С этой мыслью Кукарский выключил телевизор, быстро переоделся и решительно направился в прихожую. У входной двери затормозил, замер, затем качнул головой и цокнул языком.
— Ну ладно, — вслух сказал он, наконец, надел ботинки и, отперев дверь, вышел на площадку.
До места добрался быстро — проехал три остановки на первом попавшемся автобусе. С замиранием сердца вошел в старый двор. «Н-да, как тут все изменилось с тех пор!» Не было нынче газгольдерной, не было старинного хоккейного корта — давно убрали, отсутствовала, конечно, и горка высокая из дерева для деток, под которой маленький Димка впервые покурил бычок. Зато стояли киоски — по ремонту обуви, по овощам… И сидели новые бабки на скамейках.
Димка набрал на домофоне дрогнувшим пальцем две цифры: три и пять, тридцать пятая. После долгих гудков ответил приятный женский голос, оперный такой, как у статной дивы, весьма вероятно, что Леркин.
— Кто там?
У Дмитрия внутри слегка похолодело.
— М-мэ, извините, это Дима Кукарский, в тридцать восьмой жил. Я хотел узнать…
— Кто-о? Димка? — резко удивилась дива-дева. — Ну-ка, поднимайся!
И дверь приоткрылась. Кукарский быстро поднялся: а, будь, что будет — скорей бы уж!
На втором этаже его уже ждали. Из тридцать пятой выглядывала высокая статная девица, точнее, женщина, Кукарский про себя называл таких породистыми.
— Ну, здравствуй, Дима, давай заходи, — сказала дама и отступила.
Димка зашел.
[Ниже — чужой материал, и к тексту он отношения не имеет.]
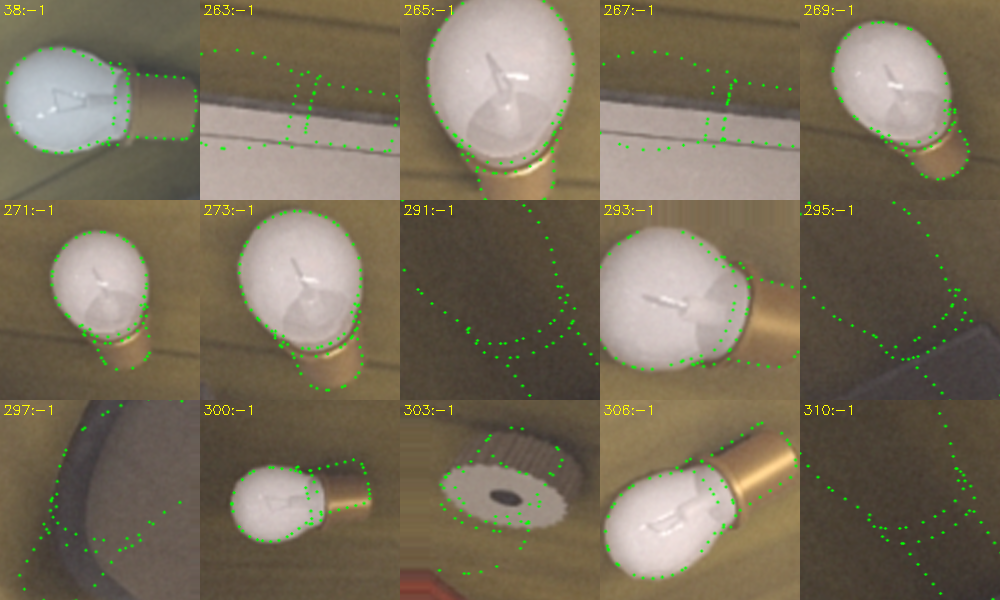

Она предстала перед ним во всей красе. Лера во плоти, облаченная в красноватый халатик в цветочек. Именно такой он ее и представлял: рост навскидку метр семьдесят, ровные локоны песочного цвета — до плеч, умные серые глаза, не потерявшие былого огонька, не сказать, что красивое, но приятное лицо с каким-то оттенком чего-то грубоватого — нос великоват, пожалуй.
Он ждал всего, что угодно. Что вот она сейчас скажет: «где ты был вчера, я тебе звонила?»
Или: «какого черта ты приперся, мы же развелись?» Впрочем, про свое прошлое он ведь ничего такого не вспомнил вдруг.
Лера сказала другое.
— Господи, Димка, как ты изменился! Сколько мы не виделись? Кажись, лет двадцать пять. Надо же, четверть века, подумать только!
Вот, значит, как, поразился Кукарский.
— Думаешь, двадцать пять? — недоверчиво протянул он вслух. — Я тоже… м-м… рад тебя видеть. Ты тоже отлично выглядишь.
— Ну да, ну да, заходи, чай пить будем, — сказала Лера и, уже удаляясь на кухню, добавила глуше: — А я о тебе вспоминала. Иногда. И в детстве — в интернате, и потом — за границей.
— В интернате, — задумчиво пробормотал Димка, медленно продвигаясь на кухню. — За границей… И ты только сегодня прилетела, да?